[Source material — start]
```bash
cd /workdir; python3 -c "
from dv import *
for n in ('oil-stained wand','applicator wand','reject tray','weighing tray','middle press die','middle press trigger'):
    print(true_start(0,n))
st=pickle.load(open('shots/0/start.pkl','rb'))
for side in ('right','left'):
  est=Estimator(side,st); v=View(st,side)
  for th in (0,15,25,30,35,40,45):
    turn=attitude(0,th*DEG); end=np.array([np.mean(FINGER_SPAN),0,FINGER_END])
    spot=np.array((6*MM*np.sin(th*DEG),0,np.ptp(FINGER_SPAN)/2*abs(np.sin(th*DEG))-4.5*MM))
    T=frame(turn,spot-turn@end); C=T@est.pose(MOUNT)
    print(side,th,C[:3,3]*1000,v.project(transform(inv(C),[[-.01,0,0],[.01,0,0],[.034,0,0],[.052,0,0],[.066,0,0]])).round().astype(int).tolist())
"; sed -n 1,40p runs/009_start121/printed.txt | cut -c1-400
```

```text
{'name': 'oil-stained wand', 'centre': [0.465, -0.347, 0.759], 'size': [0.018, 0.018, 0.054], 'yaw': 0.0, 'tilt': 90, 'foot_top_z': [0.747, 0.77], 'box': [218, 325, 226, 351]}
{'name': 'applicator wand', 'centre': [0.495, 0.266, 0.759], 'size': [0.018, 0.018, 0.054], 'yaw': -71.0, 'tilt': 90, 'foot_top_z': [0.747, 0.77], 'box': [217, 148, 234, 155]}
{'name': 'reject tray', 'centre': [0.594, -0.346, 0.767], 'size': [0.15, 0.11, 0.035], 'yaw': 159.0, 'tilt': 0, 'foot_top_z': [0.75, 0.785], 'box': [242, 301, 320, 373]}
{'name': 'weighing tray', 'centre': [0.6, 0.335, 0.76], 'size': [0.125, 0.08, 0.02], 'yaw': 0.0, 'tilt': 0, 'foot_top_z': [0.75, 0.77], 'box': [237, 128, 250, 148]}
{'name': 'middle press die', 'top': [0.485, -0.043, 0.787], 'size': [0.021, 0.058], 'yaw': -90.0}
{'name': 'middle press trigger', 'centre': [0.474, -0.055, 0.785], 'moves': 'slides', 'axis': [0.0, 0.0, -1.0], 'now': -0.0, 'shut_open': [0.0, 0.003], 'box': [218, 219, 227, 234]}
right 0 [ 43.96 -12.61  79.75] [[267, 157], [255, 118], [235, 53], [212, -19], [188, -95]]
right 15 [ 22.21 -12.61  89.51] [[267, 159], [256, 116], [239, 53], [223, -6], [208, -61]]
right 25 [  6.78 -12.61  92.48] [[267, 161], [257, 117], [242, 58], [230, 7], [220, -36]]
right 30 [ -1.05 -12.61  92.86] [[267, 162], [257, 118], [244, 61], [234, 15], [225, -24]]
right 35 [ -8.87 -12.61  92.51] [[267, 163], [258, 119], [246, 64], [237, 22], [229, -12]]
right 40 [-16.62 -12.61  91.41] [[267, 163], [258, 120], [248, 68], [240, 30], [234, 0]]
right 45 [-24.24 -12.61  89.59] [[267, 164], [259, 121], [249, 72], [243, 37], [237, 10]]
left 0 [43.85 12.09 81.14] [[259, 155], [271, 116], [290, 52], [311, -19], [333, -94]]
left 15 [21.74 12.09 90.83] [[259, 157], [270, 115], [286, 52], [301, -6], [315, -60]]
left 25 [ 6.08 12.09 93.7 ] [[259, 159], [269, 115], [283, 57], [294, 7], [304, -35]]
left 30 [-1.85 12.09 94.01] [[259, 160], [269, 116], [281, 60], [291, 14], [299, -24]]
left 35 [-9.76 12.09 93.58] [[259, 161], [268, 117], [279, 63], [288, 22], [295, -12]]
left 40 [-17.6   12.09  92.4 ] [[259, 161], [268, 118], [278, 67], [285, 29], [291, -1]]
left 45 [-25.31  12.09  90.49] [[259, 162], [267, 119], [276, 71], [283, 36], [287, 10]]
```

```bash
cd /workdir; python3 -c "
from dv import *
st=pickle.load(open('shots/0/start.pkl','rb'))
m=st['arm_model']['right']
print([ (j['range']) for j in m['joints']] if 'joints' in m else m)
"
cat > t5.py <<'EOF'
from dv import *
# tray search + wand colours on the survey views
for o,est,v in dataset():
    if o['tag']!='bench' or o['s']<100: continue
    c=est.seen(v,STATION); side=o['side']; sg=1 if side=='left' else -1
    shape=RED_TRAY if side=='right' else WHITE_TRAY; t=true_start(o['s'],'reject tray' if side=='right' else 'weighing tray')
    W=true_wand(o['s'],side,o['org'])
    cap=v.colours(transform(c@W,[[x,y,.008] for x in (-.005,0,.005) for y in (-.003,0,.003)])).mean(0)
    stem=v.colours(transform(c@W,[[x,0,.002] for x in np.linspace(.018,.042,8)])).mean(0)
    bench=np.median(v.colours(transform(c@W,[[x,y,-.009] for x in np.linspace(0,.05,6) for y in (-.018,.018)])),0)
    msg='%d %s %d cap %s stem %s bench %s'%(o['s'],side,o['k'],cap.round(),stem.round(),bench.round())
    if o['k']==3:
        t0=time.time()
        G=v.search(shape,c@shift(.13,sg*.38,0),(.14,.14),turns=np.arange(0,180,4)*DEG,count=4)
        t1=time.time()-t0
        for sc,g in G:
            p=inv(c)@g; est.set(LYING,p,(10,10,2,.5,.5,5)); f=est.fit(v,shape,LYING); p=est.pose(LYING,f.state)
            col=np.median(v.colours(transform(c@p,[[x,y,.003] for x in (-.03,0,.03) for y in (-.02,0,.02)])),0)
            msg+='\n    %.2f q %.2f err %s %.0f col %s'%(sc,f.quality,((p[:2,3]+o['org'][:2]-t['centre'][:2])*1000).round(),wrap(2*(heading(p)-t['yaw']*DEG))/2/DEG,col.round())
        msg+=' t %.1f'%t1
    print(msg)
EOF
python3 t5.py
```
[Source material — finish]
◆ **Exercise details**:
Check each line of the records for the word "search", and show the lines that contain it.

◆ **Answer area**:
# tray search + wand colours on the survey views
        G=v.search(shape,c@shift(.13,sg*.38,0),(.14,.14),turns=np.arange(0,180,4)*DEG,count=4)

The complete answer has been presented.